With the advent of breakthrough NVIDIA RTX graphics cards on the Ampere architecture, many companies have revised their range, updating existing lines, removing outdated ones and replacing them with something more interesting. One of the companies that switched to new names was Zotac. And if someone needs a conditional GeForce RTX 3080 from Zotac, then he will be able to choose from 4 options in different lines, which differ not only in clock frequencies, but also in PCB and cooling system.
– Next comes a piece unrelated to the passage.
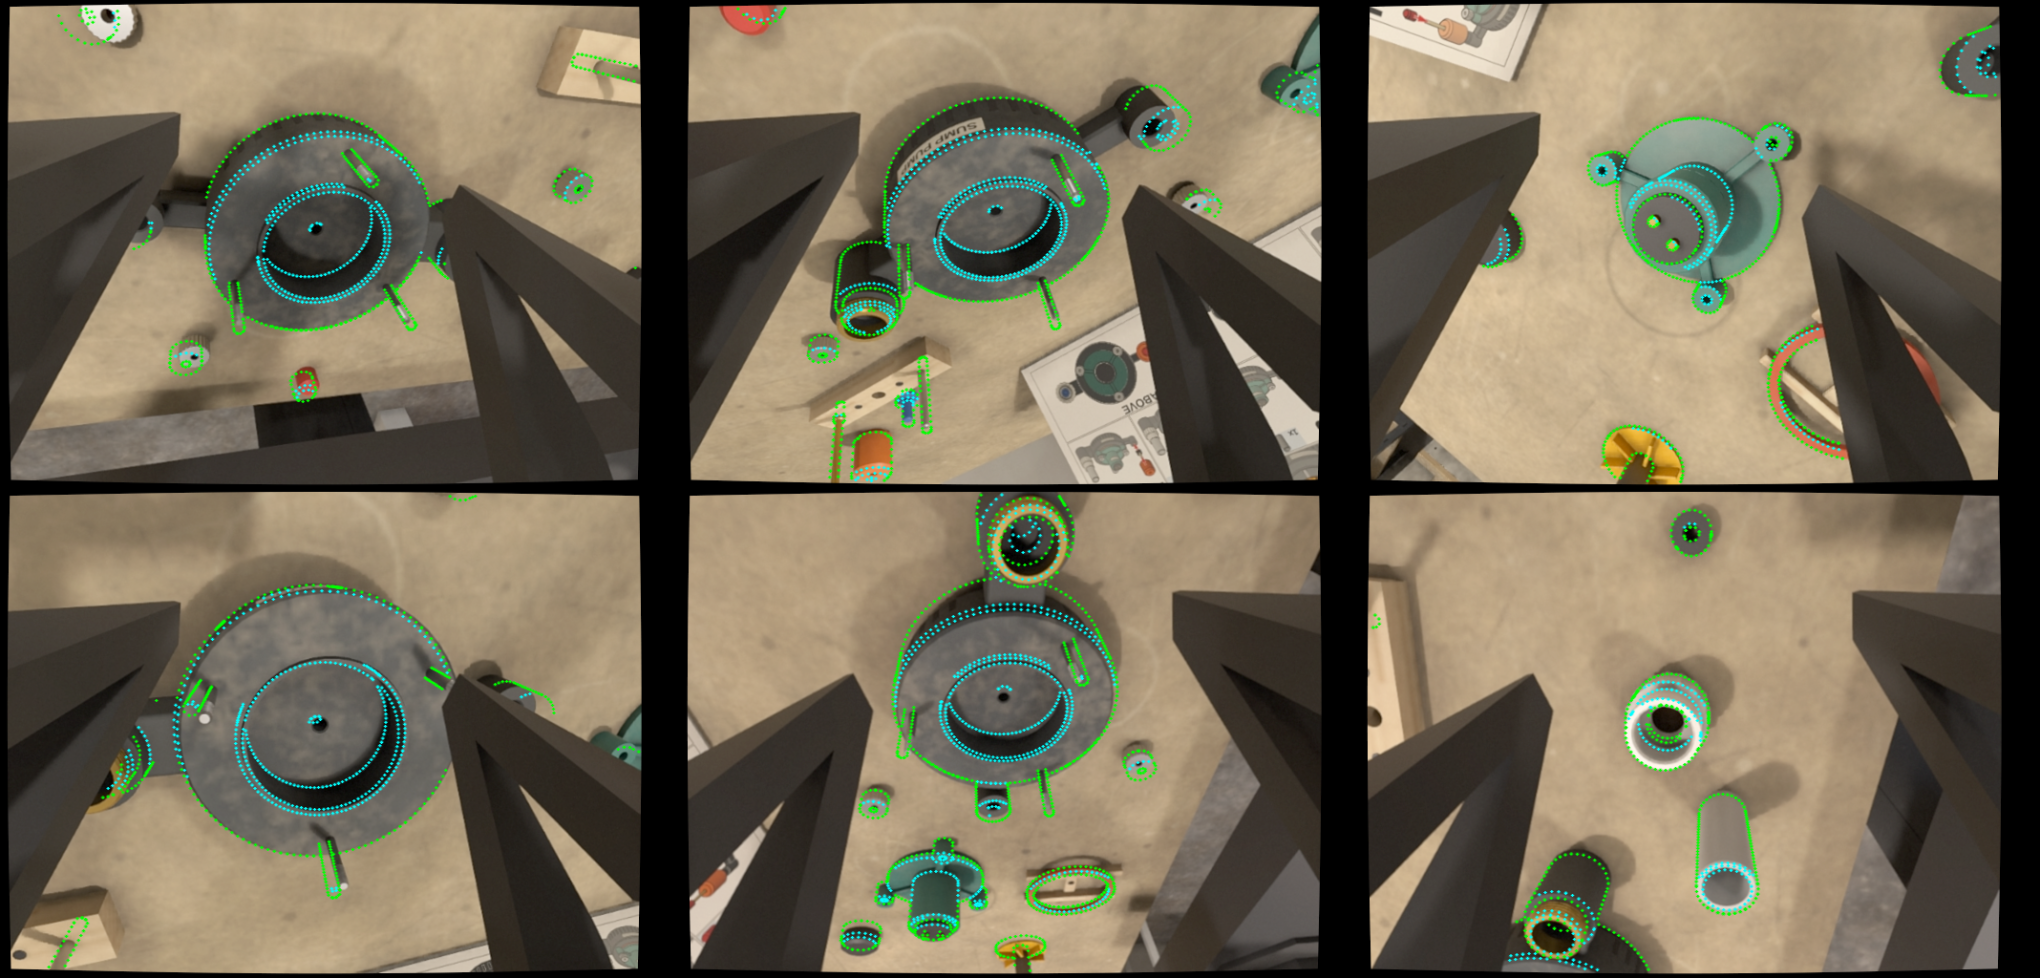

The Trinity series occupies one of the dominant positions in this hierarchy, and only flagship video accelerators with massive triple IceShtorm are selected for its ranks. In the case of RTX 3080/3090 models, it consists of several radiators with seven copper heat-conducting tubes of direct contact with the GPU. All this stuff is blown by three turntables with an independent rotation speed. The cards are a little dispersed out of the box, the difference with the reference samples is literally a couple of percent. Zotac does not see the point in squeezing all the juices out of the already fast video cards, they say, why put a cylinder of nitrous oxide in a racing Ferrari?

If the soul requires overclocking, then this activity falls on the shoulders of the user. Here is the software for you, here we will cut for additional nutrition, here is a custom dropsy, if you want exotics. And this is a very curious moment, since Trinity models are a rare example of video cards with upgrade capabilities from third-party developers. So, on the RTX 3080 and 3080 models, instead of regular coolers, custom water blocks or additional panels for passive cooling from EKWB can be installed.